"In good truth, my dear young friend, he is right," said Mr. Hargrave, who had been looking carefully over the papers. "Here is every proof that you passed as Henry Hayley; every proof that Milford was privately married and had a son; every proof that he believed you to be that son, and that Hayley told him so; but no legal proof whatever that the boy who was given to the care of the nurse by your poor father was the same that Mr. Hayley brought home and acknowledged as his own."

"I've got it here, sir," said the pedlar, producing an old pocket-book. "I told the young lord that he'd want more of my help; so, between the time when I last saw him and the day I went to listen at Lady Fleetwood's, I ran down to the part of the country where they were married; for I recollected quite well having seen a pretty babby, about that time, at Mrs. Goldie's, the grocer's widow's, with black ribbons upon its little white frock; and I knew it was a nurse-child, for she had none of her own--never had. She's alive to this day; and there is her certificate that the child she delivered to Stephen Hayley, Esq. was the child of Charles Mellent and Mary Graves. She has got, moreover, the order, in Charles Mellent's own hand, to deliver the child to Mr. Hayley, and Mr. Hayley's acknowledgment that he had received it. She says, too, that with the child she gave him a gold box, the top of which unscrews, and in it she put a paper, like a careful old body as she is, with all the marks the child had upon it, such as moles and spots, and such like, which most of us have more or less."

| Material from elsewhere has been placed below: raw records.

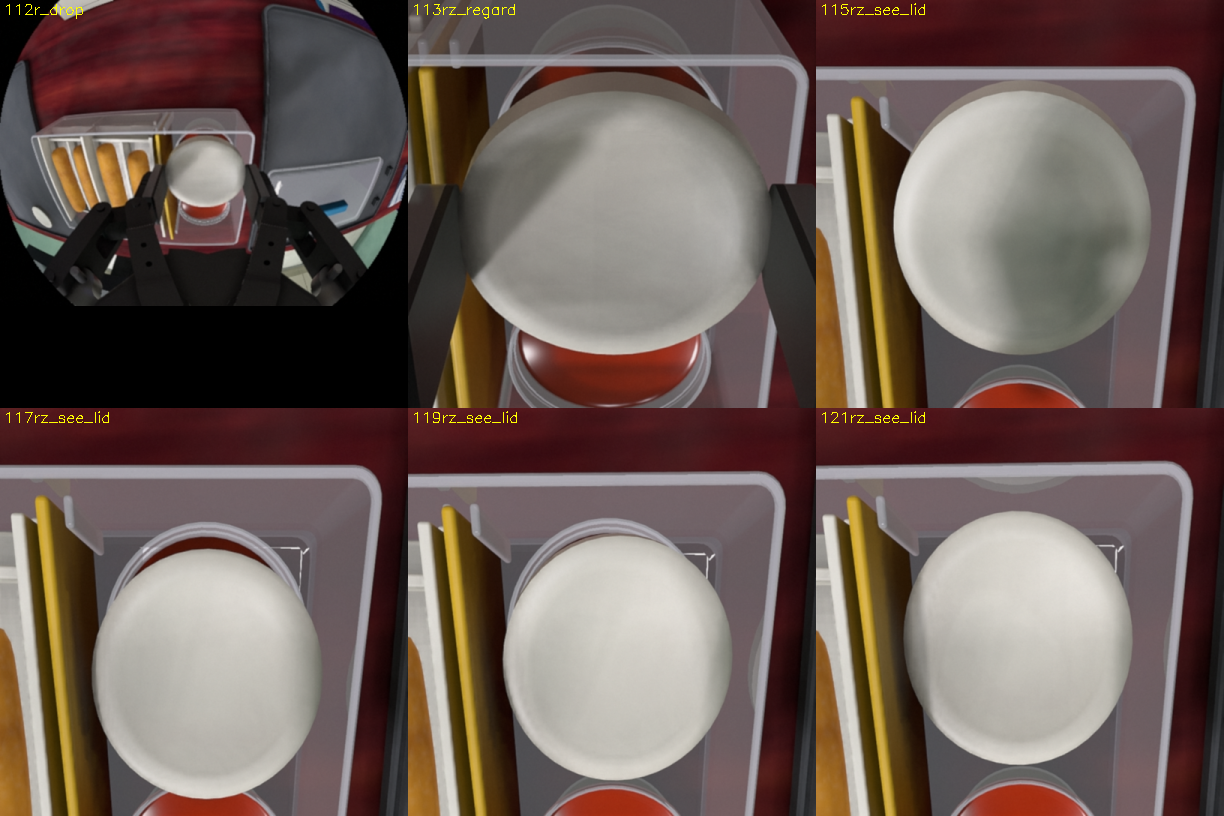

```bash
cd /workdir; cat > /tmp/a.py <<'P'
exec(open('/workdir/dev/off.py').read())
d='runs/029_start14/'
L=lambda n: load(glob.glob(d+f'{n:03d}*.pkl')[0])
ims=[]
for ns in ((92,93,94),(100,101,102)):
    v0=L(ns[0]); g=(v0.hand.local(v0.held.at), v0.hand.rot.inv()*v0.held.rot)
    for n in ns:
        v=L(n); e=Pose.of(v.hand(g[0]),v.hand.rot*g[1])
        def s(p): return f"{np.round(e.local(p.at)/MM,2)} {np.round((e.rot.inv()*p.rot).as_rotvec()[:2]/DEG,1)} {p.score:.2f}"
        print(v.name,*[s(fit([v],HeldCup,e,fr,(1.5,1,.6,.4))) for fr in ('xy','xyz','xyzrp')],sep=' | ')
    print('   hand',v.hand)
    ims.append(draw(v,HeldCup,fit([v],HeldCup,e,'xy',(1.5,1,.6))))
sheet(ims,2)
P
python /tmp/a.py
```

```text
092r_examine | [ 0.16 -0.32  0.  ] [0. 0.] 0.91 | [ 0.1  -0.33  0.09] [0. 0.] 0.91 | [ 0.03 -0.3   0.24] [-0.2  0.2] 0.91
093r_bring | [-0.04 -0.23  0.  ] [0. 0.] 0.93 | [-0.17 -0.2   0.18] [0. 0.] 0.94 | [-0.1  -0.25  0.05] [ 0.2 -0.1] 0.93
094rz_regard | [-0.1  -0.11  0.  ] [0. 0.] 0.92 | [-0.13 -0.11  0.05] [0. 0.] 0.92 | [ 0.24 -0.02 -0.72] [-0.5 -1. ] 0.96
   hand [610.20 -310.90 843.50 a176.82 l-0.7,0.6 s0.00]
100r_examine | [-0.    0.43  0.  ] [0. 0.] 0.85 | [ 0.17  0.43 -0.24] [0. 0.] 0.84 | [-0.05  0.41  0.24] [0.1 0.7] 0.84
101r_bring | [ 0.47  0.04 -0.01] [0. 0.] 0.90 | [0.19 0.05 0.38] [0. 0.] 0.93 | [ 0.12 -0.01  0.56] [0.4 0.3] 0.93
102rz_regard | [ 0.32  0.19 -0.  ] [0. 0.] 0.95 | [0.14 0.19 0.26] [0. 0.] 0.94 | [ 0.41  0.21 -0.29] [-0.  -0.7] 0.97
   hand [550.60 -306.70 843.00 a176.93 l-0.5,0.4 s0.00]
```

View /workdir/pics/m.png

"I've got the box!" cried Mr. Winkworth, alias Marston, who had broken off a conversation with his son to listen: "I owe that to the care of my little man Jim. It was found in the goods and chattels of poor Miss Hayley; but there is amongst her papers a memorandum, written in one of her saner moods, stating that the box was brought with the clothes of her brother's son, Henry Hayley, when he first came home from the place where he was nursed, and that she always preserved it carefully, in the hope that she might some time hear news of the poor child's mother, who must have been of some rank, as there is a coronet engraved upon the box."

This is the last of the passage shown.